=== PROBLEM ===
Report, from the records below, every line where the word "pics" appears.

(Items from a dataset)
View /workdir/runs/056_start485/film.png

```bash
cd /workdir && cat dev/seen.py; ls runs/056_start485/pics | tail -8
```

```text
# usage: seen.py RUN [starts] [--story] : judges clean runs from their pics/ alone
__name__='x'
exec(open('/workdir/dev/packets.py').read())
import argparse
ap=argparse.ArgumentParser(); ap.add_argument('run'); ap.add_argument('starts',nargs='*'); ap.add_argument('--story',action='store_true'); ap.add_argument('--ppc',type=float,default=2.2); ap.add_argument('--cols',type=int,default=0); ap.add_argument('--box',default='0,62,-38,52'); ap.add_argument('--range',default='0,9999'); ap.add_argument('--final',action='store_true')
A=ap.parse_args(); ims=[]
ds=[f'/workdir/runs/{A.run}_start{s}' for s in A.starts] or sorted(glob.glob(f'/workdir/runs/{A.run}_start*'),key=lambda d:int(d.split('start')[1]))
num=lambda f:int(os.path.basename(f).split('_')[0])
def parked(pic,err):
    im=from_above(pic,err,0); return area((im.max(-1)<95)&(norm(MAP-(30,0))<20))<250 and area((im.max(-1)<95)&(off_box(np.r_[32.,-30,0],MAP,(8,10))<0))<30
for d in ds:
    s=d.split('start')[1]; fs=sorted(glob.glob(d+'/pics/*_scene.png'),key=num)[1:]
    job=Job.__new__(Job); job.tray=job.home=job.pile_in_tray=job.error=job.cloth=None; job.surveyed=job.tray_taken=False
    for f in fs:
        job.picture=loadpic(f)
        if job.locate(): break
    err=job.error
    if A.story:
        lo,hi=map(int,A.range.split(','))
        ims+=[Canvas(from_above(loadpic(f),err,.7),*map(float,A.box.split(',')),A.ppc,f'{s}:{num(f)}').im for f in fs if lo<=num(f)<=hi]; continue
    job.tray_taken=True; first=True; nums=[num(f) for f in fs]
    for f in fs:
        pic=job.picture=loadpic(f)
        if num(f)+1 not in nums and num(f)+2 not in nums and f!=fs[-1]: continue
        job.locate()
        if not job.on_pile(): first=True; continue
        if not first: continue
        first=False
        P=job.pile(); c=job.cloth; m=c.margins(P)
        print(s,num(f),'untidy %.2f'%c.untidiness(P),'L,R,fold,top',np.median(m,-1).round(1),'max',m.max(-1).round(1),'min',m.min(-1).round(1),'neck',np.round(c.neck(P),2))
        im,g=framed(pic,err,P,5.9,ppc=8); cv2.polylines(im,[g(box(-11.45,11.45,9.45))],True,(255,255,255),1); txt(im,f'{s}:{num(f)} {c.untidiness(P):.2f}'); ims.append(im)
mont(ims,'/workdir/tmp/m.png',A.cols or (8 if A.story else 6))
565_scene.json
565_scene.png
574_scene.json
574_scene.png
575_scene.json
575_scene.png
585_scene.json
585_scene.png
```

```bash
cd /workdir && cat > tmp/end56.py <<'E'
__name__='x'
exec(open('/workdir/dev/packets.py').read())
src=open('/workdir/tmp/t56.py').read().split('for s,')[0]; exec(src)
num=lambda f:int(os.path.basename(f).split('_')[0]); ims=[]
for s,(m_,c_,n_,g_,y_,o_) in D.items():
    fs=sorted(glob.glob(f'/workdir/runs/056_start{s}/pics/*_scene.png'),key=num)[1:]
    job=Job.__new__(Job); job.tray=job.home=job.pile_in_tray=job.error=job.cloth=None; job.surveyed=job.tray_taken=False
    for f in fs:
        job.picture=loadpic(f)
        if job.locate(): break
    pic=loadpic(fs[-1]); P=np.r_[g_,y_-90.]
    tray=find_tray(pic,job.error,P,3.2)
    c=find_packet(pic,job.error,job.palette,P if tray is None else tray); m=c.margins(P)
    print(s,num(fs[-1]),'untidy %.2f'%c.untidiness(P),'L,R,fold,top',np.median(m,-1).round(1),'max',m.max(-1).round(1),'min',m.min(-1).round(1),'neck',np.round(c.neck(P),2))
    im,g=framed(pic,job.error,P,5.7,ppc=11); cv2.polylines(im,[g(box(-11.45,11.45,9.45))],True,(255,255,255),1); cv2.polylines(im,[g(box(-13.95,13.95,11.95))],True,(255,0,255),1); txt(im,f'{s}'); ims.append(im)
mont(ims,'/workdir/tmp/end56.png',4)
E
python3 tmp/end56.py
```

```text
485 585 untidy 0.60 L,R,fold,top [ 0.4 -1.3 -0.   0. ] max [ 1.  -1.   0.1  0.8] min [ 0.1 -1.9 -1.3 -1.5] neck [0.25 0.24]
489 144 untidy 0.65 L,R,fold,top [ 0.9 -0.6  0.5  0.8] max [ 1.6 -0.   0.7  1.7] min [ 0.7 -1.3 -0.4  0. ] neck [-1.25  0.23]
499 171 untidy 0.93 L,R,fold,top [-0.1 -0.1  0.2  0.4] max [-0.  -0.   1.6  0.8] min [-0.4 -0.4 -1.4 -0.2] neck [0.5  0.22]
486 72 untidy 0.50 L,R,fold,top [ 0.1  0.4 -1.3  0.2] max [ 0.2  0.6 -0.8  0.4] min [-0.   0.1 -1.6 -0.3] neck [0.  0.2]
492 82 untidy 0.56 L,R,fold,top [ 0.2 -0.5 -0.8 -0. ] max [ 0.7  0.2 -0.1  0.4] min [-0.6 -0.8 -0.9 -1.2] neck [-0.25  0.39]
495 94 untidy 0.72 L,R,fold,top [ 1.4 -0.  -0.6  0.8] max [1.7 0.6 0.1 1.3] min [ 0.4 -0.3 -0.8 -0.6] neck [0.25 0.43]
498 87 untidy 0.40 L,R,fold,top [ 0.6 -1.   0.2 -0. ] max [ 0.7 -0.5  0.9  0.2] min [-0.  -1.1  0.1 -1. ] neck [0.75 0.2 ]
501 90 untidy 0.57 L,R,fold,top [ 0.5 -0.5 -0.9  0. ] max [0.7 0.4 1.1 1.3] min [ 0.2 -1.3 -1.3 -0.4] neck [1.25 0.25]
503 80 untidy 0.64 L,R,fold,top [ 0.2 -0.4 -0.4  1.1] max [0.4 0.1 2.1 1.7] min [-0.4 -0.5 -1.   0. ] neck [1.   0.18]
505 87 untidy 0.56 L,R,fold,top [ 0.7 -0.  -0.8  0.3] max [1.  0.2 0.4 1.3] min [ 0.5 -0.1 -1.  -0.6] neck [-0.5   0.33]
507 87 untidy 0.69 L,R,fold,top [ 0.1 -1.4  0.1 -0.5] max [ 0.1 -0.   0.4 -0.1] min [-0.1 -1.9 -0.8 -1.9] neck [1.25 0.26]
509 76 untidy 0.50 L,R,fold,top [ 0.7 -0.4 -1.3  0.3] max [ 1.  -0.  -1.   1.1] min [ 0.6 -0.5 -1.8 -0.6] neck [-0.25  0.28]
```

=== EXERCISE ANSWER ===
cd /workdir && cat dev/seen.py; ls runs/056_start485/pics | tail -8
# usage: seen.py RUN [starts] [--story] : judges clean runs from their pics/ alone
    s=d.split('start')[1]; fs=sorted(glob.glob(d+'/pics/*_scene.png'),key=num)[1:]
    fs=sorted(glob.glob(f'/workdir/runs/056_start{s}/pics/*_scene.png'),key=num)[1:]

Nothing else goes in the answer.